The GBP/USD pair attracts fresh buying near the 1.1460 area on Tuesday and reverses a major part of the previous day's downfall. The steady intraday ascent lifts spot prices back above the mid-1.1500s during the mid-European session and is sponsored by broad-based US dollar weakness.
The upside potential, however, seems limited amid the increasing likelihood that both the Federal Reserve and the Bank of England will hike their borrowing rates by 75 bps this week. Apart from this, the post-decision rhetoric will be closely scrutinized for fresh clues about the pace of the rate-hiking cycle, which will help determine the next leg of a directional move for the GBP/USD pair.
In the meantime, speculations that the Fed will soften its hawkish stance amid signs of a slowdown in the US economy continue to weigh on the USD. In fact, the current market pricing indicates over a 50% chance that the US central bank will hike rates by 50 bps at the December meeting. This leads to a further decline in the US Treasury bond yields and undermines the greenback.
Apart from this, a goodish recovery in the global risk sentiment - as depicted by a generally positive tone around the equity markets - is seen exerting additional downward pressure on the safe-haven buck.
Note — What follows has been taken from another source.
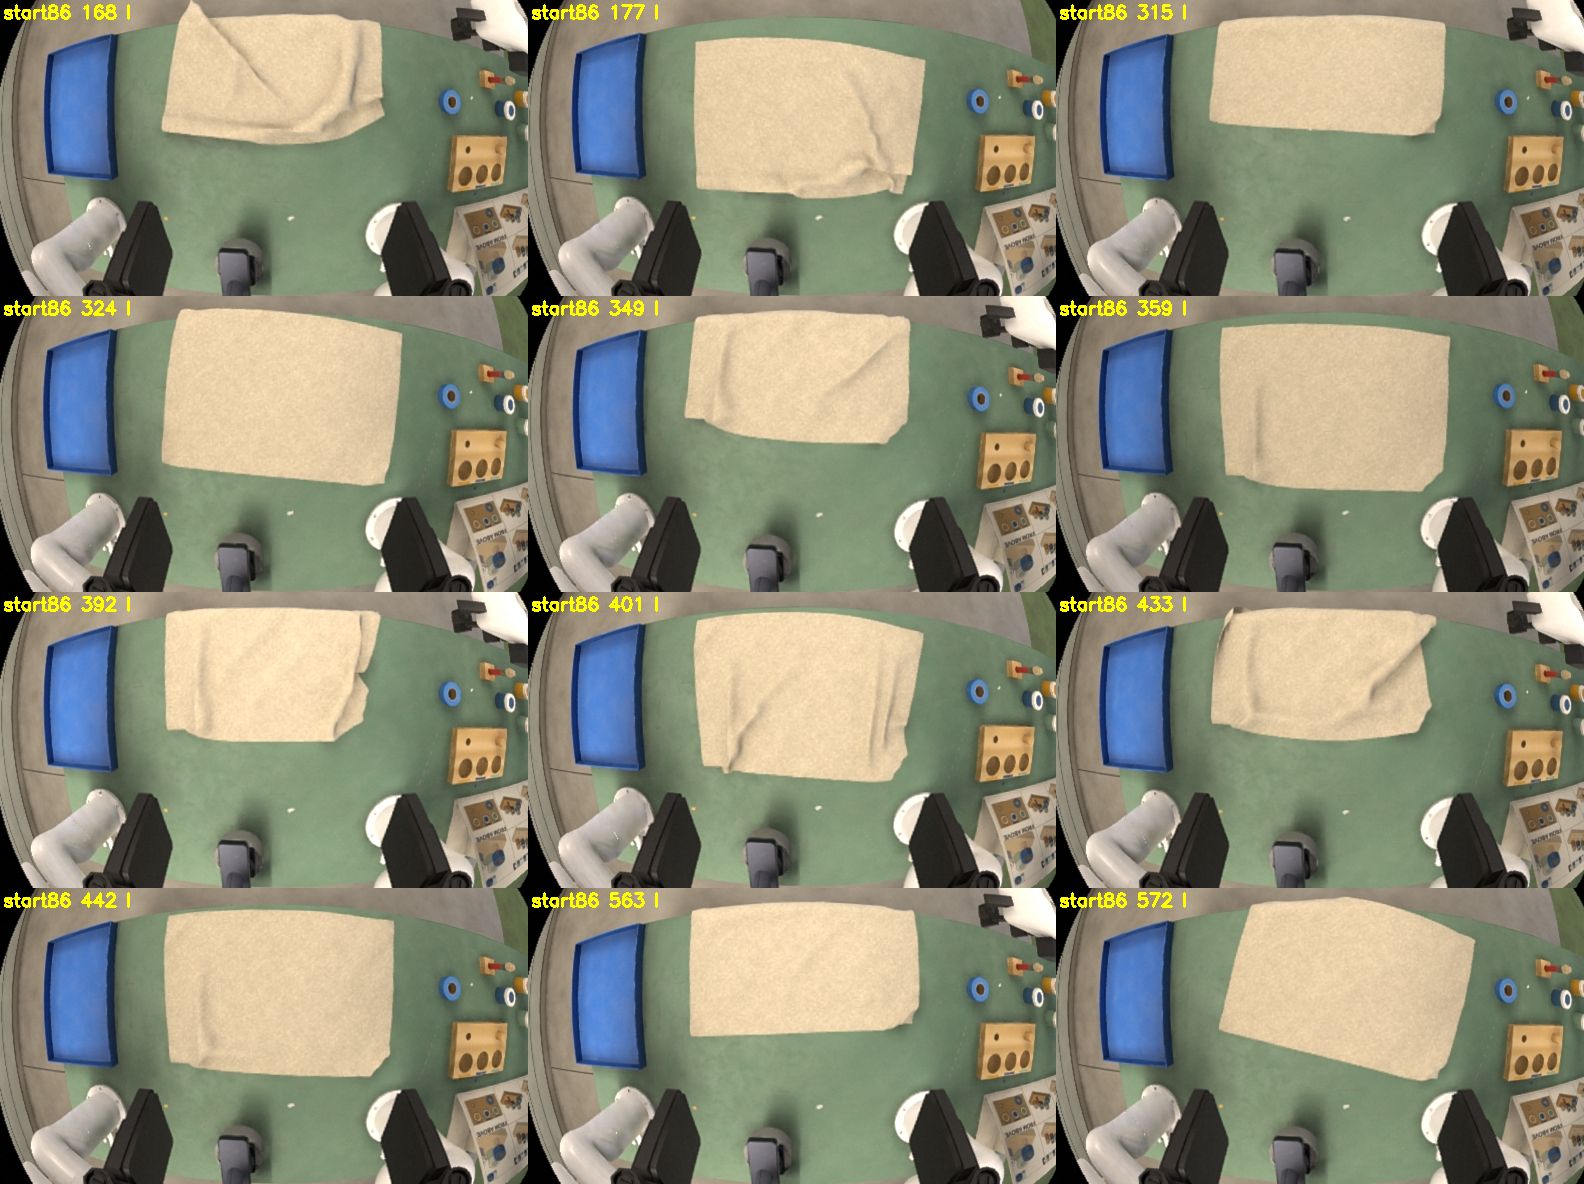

That said, traders might refrain from placing aggressive bets and prefer to move to the sidelines ahead of the central bank event risks - the Fed on Wednesday and the BoE on Thursday.
Hence, it will be prudent to wait for strong follow-through buying before positioning for any further appreciating move. Market participants now look forward to the release of the US ISM Manufacturing PMI. This, along with the US bond yields and the broader risk sentiment, will influence the USD price dynamics and allow traders to grab short-term opportunities around the GBP/USD pair.